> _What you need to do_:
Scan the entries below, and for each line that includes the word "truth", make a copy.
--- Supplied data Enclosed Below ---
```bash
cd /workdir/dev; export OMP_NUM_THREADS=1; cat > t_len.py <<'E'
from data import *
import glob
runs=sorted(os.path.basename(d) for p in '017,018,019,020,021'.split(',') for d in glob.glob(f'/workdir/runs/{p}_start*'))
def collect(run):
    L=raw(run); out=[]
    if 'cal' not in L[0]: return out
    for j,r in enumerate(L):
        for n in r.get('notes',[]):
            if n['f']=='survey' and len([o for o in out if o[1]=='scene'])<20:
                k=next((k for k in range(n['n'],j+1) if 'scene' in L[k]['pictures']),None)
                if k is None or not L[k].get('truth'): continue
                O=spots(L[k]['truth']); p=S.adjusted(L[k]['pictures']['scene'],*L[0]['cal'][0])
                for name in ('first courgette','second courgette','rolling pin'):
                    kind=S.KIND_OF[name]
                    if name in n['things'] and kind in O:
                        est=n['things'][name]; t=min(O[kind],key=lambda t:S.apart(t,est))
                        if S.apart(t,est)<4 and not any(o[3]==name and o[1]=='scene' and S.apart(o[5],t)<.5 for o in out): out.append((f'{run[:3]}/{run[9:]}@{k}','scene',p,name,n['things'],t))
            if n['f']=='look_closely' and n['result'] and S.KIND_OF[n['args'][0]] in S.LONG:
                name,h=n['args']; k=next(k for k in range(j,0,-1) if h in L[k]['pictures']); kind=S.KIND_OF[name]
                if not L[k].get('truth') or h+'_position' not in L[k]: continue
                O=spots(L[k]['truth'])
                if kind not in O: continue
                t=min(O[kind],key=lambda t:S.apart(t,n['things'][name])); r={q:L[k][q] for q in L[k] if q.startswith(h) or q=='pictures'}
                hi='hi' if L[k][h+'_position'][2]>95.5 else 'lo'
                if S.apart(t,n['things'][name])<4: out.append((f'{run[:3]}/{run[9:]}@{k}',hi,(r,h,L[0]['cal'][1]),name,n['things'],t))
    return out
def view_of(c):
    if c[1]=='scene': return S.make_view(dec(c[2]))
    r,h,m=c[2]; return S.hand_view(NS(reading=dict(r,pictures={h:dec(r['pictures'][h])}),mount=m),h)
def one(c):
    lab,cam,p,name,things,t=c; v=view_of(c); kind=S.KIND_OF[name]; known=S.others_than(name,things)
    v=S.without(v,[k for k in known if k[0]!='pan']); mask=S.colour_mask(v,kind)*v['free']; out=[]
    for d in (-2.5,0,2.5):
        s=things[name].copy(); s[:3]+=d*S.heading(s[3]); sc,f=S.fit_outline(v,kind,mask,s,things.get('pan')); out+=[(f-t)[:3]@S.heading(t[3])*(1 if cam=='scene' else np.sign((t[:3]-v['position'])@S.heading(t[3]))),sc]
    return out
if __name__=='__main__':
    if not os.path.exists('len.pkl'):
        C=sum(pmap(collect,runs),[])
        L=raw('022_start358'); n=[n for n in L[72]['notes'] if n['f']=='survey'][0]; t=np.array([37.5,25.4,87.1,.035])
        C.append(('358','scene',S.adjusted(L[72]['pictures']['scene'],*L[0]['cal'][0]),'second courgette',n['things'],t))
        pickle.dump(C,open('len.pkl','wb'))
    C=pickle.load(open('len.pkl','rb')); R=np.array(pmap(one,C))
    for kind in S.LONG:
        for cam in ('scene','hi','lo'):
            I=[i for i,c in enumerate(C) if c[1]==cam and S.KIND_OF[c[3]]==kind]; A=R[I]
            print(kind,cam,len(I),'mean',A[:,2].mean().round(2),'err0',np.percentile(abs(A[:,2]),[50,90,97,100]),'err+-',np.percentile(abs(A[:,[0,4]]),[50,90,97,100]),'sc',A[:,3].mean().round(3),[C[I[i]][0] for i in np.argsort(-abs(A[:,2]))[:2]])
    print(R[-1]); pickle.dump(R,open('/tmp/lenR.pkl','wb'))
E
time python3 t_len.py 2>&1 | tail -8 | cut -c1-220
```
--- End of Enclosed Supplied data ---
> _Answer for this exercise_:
                if k is None or not L[k].get('truth'): continue
                O=spots(L[k]['truth']); p=S.adjusted(L[k]['pictures']['scene'],*L[0]['cal'][0])
                if not L[k].get('truth') or h+'_position' not in L[k]: continue
                O=spots(L[k]['truth'])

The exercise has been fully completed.